Richard Llewellyn’s How Green was my Valley made generations of readers fall in love with Welsh miners. When I encountered him, he was an old right-winger who admired Margaret Thatcher and had no time at all for the men still going down the pit, albeit in rapidly diminishing numbers.

It retrospectively tainted the novel as if the sympathy with which it was written was fraudulent. It was like finding out that Harry Crosbie secretly went to Eton and was only letting on to love Dublin.

THE thing about being a literary groupie is that it’s an immutable condition. Nothing cures it. Nothing reduces the thrill of encountering a writer whose work you love.

While many of those attending this week’s event in Listowel will be hungry for the information which will allow them to get their own work into print, the rest will be groupies like me, so in thrall – to give just one example – to the sweeping confidence of Declan Hughes’ crime fiction (his latest novel is City of Lost Girls) that even if, in person, he turns out to have the dynamism of rotted seaweed, we’ll still be glad we saw and heard him. For many of those attending, the chance to encounter, say, Roddy Doyle and simply tell him how much pleasure his work has given them is enough. It does help, that being your objective, if you can stay coherent.

I can’t rise to coherence in the presence of a writer whose work I love. When I was introduced to Joseph O’Connor in an RTÉ Radio Centre corridor, all I could produce was a grinning silence so absolute, he must have thought I was having a neurological accident.

In the last couple of decades there has been an emerging requirement for writers to become the marketing arm for their own work, talking it up on radio and TV and spewing selected secrets about themselves to profile writers in order to appear in newspapers and magazines around publication day.

Some writers engage in the bookselling media circus with more enthusiasm than others. One of those appearing at this year’s Writers’ Week is Jennifer Johnston, whose Truth or Fiction has just been brought out in paperback by Headline Review.

Johnston was not built for the personal hard sell. Years ago, she appeared on UTV’s I Don’t Think we’ve Met, so named because the presenter, Bunny Carr, to avoid having to do research in advance of broadcasts, invented a format whereby the show opened with him facing an empty chair. As the titles rolled, a total stranger would walk out and sit down in front of him, offer their name and profession, and it was then up to Bunny to find out more. When Jennifer Johnston took the empty seat, she told him she wrote books.

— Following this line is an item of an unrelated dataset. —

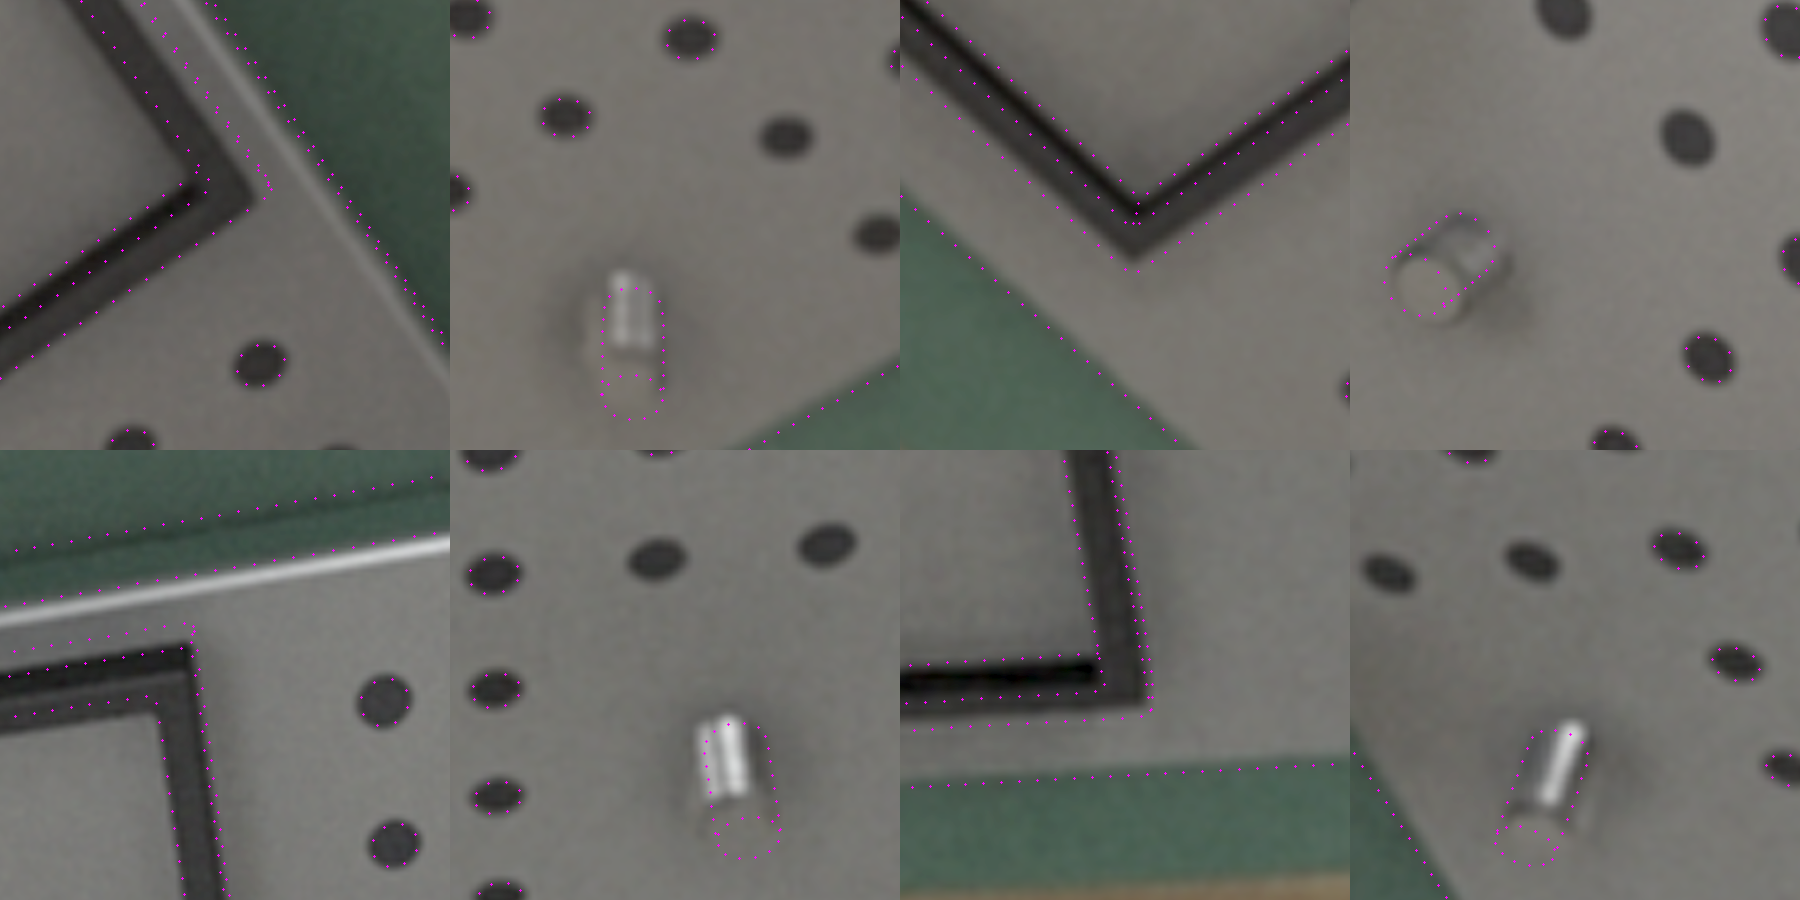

“What kind of books?” he asked.

“Small books,” came the crisp reply.

To describe a masterpiece like How Many Miles to Babylon? as a small book is wilful understatement characteristic of Johnston. Fortunately, writers of such unflatterable common sense are balanced by those who fool Oprah by extending their talent for fiction into the embellishment of their own lives.

Listowel, this coming week, will be spilling over with people who want to write, people who read, and with writers.

Writers: Those infinitely valuable artists who tell the bright shining lies by which we understand the truth.